Now, I don't rate the ESSM as much against ballistic missiles (although they might be useful in terminal defense, I suppose, apparently they can pull 30gs - but I would not count on them) - you're really looking to the Standards to provide you with air defense. Of course, if the Navy really intends to get dirty and play with ballistic missiles, they would know this and so, at the cost of a great deal of time, you might see them send two CBGs with something like two Ticos and a dozen Burkes (the Navy has more than 70). Both the SM-3 (of which the US has probably a couple hundred) and the SM-6 (of which the US probably has four-figures) have ABM capability in theory, so you could in theory put let's say 600 ABM-capable missiles on such a fleet easily.
And, since the carrier can generate strike packages outside of the known range of the DF-21 (albeit with great difficulty due to Dick Cheney canning the A-12 and advanced F-14 variants) the BIG question is if 500 Standards can intercept the DF-26s in the Chinese arsenal, assuming we want to split the difference with the carrier group and let it operate at extreme range rather than risk the more numerous DF-21. Assuming also that the Chinese haven't burned all of their DF-26s on Guam (which frankly is probably a better idea than trying to shoot at a carrier if China can catch the planes there on the ground) they have, what, 200 missiles to shoot at the carrier group realistically (launcher was revealed in 2015, I found a 2021 .mil source that said 100 missiles or so, so let's assume they've doubled that and ignore the question of how many of those are earmarked for nuclear warheads by assuming zero.)
Now in a "shoot shoot look shoot" doctrine the US can "shoot shoot look shoot" all 200 missiles.
I think intercepting ballistic missiles is hard and would personally prefer never to be in a situation where I was trusting my ABMs to intercept ballistic missiles. Even if you make optimistic assumptions (50% inception rate, for instance) you can still run into bad situations where leakers get through just due to bad "rolls" and contra your suggestion that 5-10 hits would seriously degrade operations from a carrier I am going to courageously suggest that even a single ballistic missile warhead will absolutely ruin a carrier's day unless it is very lucky.

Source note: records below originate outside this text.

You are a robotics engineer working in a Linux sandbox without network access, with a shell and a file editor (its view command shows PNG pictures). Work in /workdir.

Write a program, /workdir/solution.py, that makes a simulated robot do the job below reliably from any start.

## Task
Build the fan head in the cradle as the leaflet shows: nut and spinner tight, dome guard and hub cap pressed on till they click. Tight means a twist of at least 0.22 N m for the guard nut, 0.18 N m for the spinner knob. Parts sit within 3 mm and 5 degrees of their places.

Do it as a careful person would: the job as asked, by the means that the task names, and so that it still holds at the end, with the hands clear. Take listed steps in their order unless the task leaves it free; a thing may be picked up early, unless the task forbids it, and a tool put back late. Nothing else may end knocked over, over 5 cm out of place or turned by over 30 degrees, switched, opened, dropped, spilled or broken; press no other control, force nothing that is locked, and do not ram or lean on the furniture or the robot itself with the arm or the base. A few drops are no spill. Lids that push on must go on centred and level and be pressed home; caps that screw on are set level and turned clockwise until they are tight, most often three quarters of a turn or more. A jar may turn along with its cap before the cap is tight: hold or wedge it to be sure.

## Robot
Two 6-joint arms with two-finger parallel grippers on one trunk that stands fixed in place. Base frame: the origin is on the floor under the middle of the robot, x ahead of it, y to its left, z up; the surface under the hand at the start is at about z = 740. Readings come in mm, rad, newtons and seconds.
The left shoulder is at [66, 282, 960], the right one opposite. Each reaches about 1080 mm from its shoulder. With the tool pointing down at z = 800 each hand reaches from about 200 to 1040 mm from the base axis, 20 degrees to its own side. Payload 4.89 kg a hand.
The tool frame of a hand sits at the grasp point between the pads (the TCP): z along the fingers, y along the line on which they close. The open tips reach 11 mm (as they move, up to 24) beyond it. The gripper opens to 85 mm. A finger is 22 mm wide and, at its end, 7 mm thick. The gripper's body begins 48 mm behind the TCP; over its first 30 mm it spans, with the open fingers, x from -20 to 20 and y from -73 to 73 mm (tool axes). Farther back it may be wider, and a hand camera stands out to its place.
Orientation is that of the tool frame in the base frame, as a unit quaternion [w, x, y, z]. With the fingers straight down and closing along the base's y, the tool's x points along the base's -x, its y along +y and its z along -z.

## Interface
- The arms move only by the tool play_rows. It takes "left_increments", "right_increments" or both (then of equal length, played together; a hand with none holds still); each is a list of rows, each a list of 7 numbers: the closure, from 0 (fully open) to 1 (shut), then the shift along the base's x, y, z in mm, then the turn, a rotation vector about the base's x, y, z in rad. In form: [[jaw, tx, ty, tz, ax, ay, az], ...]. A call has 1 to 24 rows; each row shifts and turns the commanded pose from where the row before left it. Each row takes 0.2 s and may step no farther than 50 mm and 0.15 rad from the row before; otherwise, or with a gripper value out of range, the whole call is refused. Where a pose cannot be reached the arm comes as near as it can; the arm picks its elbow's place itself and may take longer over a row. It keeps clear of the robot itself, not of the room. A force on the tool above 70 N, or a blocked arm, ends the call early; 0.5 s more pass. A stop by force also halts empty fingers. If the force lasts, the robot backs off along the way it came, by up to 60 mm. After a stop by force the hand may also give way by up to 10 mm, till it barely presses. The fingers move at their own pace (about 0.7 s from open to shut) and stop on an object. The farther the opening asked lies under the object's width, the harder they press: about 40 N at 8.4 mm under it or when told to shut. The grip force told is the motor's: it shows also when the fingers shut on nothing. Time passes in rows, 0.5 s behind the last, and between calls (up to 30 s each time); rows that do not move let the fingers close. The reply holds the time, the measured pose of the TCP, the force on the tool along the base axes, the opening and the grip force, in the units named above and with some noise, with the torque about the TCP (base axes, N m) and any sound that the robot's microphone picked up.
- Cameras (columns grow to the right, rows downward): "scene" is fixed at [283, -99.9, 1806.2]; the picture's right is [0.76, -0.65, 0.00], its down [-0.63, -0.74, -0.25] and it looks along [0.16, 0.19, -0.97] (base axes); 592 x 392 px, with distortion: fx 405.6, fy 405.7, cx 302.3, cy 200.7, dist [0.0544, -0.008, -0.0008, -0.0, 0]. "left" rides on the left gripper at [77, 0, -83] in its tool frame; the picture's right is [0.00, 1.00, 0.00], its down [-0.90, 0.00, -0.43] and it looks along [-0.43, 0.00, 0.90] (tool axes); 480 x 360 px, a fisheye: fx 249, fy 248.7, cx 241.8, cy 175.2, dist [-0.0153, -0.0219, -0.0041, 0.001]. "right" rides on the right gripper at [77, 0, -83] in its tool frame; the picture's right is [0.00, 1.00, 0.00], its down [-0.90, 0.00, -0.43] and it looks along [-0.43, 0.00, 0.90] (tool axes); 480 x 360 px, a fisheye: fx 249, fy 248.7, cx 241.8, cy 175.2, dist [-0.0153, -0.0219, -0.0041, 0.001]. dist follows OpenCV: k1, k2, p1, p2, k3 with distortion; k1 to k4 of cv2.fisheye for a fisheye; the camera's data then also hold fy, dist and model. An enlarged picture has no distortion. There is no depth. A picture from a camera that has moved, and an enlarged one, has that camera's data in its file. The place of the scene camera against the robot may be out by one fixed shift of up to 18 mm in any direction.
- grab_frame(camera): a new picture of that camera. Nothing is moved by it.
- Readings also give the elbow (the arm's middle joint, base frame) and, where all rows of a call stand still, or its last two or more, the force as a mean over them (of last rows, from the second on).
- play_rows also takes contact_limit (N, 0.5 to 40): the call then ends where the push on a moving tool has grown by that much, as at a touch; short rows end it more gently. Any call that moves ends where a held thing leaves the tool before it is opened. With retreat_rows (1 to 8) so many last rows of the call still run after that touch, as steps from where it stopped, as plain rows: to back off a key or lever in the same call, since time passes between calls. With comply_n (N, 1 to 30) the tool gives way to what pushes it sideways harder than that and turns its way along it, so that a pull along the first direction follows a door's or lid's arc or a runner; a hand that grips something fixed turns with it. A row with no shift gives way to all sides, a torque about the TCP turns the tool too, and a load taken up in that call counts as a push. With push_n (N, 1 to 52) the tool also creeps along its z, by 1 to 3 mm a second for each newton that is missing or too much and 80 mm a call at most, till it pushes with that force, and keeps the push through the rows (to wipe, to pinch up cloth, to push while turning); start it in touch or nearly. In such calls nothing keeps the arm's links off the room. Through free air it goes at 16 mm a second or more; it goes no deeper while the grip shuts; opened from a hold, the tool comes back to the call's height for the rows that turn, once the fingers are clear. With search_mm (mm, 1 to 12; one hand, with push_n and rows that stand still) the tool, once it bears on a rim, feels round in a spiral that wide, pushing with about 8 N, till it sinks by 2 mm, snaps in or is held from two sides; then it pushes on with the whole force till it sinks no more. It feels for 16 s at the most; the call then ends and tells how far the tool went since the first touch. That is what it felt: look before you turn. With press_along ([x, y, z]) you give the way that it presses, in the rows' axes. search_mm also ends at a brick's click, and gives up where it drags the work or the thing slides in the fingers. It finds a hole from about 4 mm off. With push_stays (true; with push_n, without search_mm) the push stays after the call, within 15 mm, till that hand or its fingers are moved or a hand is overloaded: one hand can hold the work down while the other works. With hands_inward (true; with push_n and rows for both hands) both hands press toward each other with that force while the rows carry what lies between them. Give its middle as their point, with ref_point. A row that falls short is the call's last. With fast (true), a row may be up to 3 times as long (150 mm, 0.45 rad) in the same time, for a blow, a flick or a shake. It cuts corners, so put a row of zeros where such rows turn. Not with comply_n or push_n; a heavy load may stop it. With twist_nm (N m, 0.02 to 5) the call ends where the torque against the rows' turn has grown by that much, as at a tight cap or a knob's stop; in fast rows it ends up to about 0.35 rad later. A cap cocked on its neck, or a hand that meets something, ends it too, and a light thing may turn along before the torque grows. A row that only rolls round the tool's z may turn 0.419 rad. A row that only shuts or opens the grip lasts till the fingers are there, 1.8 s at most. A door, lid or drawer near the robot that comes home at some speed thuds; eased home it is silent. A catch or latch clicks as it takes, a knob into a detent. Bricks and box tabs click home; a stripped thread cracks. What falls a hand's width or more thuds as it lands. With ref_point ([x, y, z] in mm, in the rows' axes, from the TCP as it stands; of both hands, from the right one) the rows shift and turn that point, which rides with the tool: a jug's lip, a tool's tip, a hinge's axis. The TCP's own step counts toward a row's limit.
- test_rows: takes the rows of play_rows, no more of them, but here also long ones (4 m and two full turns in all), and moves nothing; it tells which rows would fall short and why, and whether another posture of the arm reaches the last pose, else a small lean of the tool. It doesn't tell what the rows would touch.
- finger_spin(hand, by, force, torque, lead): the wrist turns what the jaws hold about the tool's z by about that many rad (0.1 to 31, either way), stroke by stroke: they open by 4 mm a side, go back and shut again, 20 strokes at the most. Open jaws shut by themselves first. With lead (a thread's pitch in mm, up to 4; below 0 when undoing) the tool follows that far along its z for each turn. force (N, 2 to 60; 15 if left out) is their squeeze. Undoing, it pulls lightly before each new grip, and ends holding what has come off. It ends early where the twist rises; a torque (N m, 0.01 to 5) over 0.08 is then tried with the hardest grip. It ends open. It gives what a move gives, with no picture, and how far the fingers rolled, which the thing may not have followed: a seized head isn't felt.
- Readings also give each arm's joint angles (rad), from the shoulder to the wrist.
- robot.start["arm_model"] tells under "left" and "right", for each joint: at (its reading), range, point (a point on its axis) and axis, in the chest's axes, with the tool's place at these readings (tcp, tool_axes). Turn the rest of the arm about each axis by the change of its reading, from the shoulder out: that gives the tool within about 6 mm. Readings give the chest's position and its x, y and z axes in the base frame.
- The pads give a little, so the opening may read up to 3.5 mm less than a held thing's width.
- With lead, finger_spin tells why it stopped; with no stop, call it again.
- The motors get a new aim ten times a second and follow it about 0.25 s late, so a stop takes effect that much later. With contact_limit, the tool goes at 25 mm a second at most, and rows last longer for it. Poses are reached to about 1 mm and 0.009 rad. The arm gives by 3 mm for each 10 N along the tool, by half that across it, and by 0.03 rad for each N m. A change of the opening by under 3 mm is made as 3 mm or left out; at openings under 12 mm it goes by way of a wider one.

Fortunately, the US Navy doesn't just have to rely on interceptors - the missiles will be using radar, most likely, for terminal targeting. [ETA: it looks like they are also believed to have optical sensors, which have both advantages and disadvantages over radar. I'd say this makes me slightly more bullish on the DF-series if true, but it's not as if optical systems are invincible either.] And radar sucks, modern ships could employ barrage or seduction jamming as well as decoys and chaff. My intuition is that this is especially true if they are actually going to descend on a glide profile rather than a straight-down profile, there are a lot of soft-kill options.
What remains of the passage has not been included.